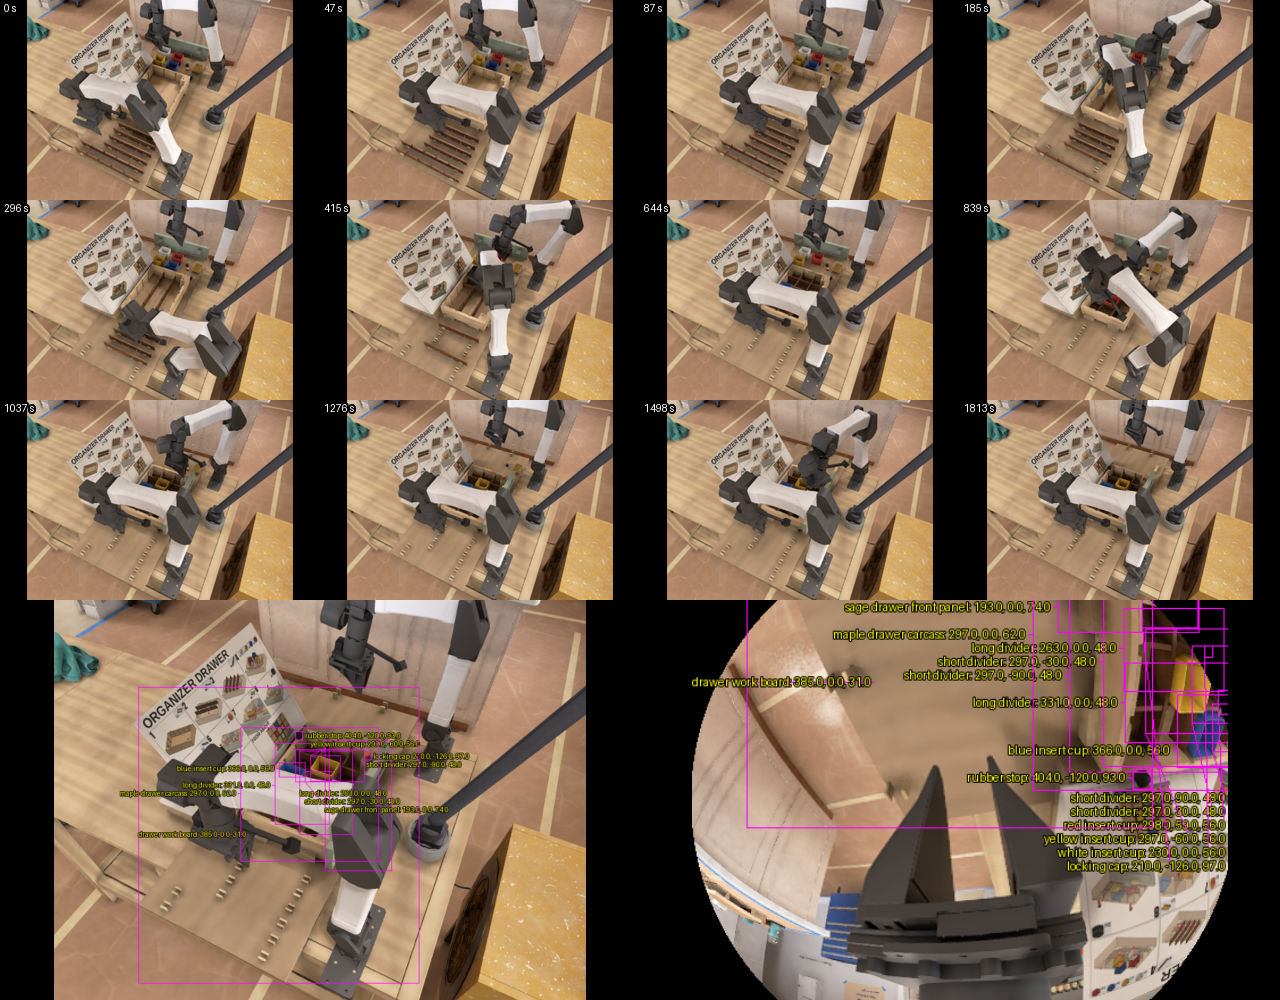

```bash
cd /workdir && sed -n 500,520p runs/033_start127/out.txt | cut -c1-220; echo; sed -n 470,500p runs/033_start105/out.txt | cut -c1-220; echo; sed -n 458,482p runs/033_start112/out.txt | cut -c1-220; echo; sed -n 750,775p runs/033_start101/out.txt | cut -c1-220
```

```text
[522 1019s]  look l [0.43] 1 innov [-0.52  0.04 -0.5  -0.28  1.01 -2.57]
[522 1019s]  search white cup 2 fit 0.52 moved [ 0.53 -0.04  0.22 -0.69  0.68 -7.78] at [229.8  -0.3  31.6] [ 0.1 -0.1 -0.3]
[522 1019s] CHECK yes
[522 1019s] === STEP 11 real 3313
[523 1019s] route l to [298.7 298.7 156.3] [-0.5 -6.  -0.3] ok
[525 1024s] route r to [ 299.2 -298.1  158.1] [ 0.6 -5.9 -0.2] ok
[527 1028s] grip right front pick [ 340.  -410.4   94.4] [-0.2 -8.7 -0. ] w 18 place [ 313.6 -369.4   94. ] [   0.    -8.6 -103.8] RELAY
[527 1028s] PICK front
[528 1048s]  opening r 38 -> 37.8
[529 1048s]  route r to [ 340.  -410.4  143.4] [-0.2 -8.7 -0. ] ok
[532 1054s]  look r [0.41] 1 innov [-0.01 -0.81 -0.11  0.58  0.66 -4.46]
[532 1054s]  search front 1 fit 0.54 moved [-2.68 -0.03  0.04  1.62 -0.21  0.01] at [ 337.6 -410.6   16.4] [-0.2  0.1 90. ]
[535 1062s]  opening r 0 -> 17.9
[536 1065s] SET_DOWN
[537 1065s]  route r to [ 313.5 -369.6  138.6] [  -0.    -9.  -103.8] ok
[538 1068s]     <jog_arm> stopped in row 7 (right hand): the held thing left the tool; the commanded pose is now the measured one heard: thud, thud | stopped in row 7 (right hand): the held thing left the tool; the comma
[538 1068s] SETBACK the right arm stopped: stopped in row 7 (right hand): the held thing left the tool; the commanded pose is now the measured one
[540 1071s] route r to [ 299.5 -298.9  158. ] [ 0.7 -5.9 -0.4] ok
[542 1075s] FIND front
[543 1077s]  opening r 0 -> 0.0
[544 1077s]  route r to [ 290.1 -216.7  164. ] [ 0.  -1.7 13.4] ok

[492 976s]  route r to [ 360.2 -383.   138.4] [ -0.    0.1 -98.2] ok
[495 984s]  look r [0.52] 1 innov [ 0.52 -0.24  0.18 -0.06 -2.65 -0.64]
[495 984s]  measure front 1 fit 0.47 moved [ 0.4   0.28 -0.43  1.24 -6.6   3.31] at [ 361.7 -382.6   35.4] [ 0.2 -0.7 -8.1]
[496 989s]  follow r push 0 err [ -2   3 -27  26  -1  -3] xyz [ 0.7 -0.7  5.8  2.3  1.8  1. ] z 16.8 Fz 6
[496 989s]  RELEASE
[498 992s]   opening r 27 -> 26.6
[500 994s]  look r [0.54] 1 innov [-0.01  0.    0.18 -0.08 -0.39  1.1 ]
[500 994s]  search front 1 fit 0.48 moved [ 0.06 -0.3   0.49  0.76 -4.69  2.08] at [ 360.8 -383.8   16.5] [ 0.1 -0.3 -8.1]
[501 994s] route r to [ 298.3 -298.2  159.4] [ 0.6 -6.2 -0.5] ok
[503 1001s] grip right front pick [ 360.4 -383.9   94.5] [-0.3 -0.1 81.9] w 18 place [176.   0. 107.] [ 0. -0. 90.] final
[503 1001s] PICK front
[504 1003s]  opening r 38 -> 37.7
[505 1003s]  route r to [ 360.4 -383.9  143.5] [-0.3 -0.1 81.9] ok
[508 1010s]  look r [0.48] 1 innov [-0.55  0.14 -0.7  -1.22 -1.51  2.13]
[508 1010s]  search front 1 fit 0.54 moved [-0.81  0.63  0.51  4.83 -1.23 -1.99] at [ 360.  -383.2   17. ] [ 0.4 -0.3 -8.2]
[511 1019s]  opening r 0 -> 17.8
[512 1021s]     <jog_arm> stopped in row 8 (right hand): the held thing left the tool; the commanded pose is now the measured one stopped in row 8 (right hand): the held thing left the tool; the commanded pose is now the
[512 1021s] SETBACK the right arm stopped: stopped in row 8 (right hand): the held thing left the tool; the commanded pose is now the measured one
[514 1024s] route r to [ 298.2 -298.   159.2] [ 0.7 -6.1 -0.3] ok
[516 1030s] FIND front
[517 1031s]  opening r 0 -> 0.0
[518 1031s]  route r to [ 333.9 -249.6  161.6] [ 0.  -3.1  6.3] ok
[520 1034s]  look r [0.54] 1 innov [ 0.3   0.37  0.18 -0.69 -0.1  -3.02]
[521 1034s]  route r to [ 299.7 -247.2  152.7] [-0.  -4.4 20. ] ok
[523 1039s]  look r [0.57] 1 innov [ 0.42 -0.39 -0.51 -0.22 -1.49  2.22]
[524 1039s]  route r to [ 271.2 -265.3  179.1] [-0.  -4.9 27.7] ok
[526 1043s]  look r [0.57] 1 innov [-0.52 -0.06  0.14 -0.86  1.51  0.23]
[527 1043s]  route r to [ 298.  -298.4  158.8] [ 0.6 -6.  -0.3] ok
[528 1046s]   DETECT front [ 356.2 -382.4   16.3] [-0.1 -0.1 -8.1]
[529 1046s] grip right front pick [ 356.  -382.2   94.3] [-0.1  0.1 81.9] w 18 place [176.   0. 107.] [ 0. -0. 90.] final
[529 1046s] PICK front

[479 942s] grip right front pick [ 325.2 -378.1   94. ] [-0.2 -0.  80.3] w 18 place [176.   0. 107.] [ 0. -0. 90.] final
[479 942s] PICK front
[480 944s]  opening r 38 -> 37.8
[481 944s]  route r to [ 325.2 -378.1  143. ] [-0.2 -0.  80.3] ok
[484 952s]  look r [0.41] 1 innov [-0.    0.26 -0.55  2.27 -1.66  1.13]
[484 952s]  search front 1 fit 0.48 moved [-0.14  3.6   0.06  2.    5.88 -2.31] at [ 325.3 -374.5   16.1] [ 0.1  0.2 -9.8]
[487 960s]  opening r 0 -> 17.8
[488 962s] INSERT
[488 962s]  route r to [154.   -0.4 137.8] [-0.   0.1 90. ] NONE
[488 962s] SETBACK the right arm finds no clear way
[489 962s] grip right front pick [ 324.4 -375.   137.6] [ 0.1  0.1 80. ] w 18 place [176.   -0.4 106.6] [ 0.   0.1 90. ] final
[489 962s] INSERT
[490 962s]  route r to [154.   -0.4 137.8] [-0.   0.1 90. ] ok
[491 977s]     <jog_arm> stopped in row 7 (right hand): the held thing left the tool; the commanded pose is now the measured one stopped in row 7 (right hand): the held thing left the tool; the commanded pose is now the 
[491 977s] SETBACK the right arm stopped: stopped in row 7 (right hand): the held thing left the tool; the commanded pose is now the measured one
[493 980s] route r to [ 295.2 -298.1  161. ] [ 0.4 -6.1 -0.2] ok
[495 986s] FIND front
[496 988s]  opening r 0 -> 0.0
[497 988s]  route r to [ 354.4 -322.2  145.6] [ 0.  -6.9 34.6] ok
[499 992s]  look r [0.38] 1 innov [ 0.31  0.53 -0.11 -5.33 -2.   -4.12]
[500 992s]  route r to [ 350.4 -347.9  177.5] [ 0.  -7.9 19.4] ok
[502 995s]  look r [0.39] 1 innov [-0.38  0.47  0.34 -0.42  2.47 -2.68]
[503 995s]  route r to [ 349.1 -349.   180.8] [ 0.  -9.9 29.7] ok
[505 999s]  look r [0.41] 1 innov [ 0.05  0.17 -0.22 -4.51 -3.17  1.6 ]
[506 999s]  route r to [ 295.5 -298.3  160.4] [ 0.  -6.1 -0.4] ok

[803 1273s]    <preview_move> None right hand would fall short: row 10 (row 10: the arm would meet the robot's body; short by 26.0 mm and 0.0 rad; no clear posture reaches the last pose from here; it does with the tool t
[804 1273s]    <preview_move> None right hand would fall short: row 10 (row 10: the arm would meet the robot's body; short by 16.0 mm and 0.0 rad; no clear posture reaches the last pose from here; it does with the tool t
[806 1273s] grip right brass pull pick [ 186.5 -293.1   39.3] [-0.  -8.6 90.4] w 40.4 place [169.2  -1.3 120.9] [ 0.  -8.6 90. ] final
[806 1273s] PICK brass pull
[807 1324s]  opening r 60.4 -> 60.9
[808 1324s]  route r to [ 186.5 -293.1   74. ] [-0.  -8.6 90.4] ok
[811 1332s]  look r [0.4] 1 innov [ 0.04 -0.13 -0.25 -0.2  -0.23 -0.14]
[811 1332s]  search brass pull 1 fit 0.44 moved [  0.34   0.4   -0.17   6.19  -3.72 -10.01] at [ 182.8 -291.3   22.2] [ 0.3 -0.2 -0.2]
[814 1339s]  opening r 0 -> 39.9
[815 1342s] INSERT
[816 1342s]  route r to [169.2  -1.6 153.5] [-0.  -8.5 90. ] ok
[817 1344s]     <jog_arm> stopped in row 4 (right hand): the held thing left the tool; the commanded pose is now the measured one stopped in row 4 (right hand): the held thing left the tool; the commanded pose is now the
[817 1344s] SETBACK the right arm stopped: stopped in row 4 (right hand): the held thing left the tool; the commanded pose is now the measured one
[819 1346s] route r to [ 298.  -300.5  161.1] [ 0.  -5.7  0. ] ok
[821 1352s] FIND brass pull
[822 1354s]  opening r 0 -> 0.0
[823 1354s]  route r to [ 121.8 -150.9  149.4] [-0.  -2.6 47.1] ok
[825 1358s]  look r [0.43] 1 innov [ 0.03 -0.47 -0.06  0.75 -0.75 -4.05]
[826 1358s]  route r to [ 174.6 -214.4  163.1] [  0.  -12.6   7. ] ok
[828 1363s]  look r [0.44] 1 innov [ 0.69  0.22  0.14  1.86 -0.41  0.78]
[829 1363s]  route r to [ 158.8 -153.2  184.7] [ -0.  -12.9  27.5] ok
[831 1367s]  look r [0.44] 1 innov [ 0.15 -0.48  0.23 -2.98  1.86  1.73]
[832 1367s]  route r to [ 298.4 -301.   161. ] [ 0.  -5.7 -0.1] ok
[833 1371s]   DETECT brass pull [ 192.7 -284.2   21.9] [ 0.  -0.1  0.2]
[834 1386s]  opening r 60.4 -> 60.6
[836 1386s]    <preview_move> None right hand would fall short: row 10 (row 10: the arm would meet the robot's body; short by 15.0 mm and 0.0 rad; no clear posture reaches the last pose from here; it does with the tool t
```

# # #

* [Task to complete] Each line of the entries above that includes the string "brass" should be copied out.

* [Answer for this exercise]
[806 1273s] grip right brass pull pick [ 186.5 -293.1   39.3] [-0.  -8.6 90.4] w 40.4 place [169.2  -1.3 120.9] [ 0.  -8.6 90. ] final
[806 1273s] PICK brass pull
[811 1332s]  search brass pull 1 fit 0.44 moved [  0.34   0.4   -0.17   6.19  -3.72 -10.01] at [ 182.8 -291.3   22.2] [ 0.3 -0.2 -0.2]
[821 1352s] FIND brass pull
[833 1371s]   DETECT brass pull [ 192.7 -284.2   21.9] [ 0.  -0.1  0.2]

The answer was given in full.